The constraint on intra-African fashion trade is not a lack of demand or creativity, but a failure of connection. What is missing is interoperability: systems that speak to one another and generate shared, trusted data. Banks currently reject close to 40% of MSME finance applications due to insufficient credit histories. At the same time, logistics firms hold years of granular data on these same merchants' shipping performance and reliability. Linking these datasets could transform risk assessment and unlock financing.

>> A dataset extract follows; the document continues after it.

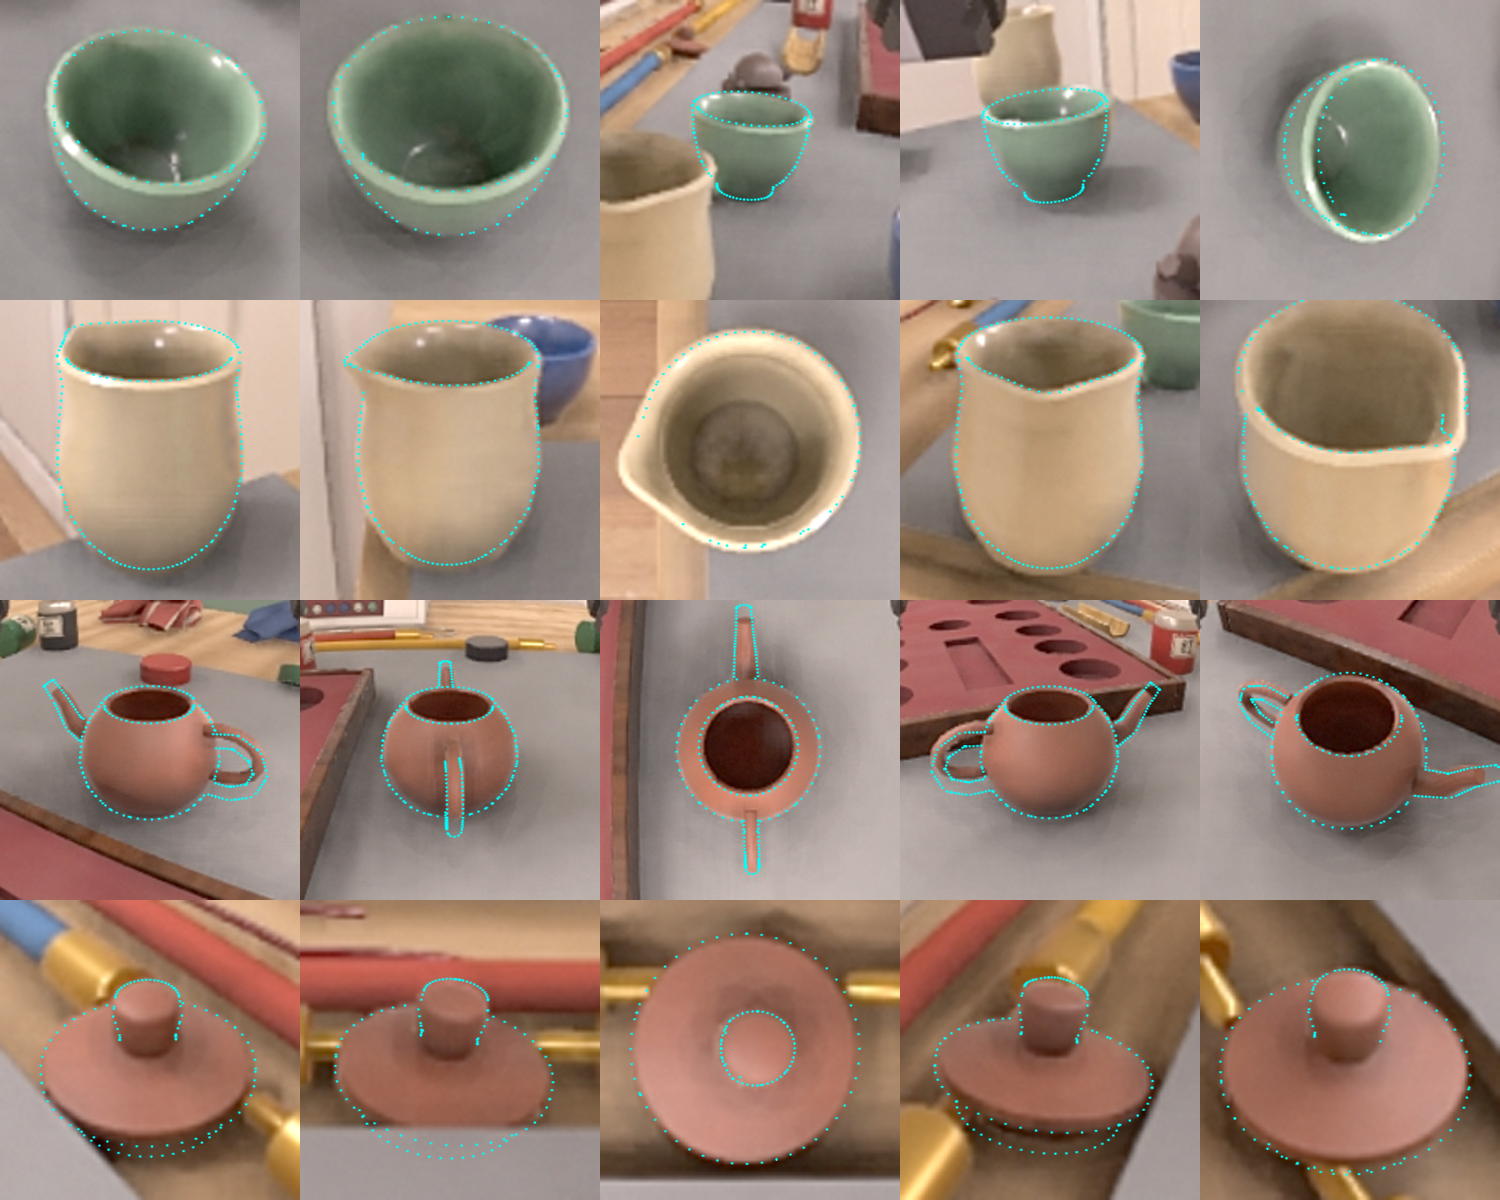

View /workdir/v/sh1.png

Platforms such as Ananse demonstrate how strategic partnerships can begin to bridge these gaps. By acting as middleware, Ananse aggregates fragmented systems rather than replacing them. Through its partnership with Ecobank, the platform offers a single settlement account that manages backend switching and currency conversion, allowing merchants to price in local currencies while buyers pay in theirs. This structure reduces friction and de-risks transactions for both sides.

Logistics partnerships are equally critical. By working with DHL, Ananse aggregates shipping volumes to negotiate bulk rates that would otherwise be inaccessible to small firms, effectively democratising premium logistics. Integrated digital tracking numbers serve as a proxy for trust, reassuring buyers that goods are en route and signalling to payment providers when funds can be safely released.

If Africa is to realise AfCFTA's promise, such models must move from isolated solutions to systemic practice. Governments need to harmonise digital trade policies, strengthen export literacy and prioritise implementation over declarations. The private sector must build interoperable rails that include mobile money, logistics and finance, creating a single source of truth that makes MSMEs visible, bankable and competitive.

Only by fixing these connective tissues can AfCFTA shift from blueprint to boom. If it does, Africa's fashion industry will not only thrive at home, but emerge as a global centre of style, innovation and commerce.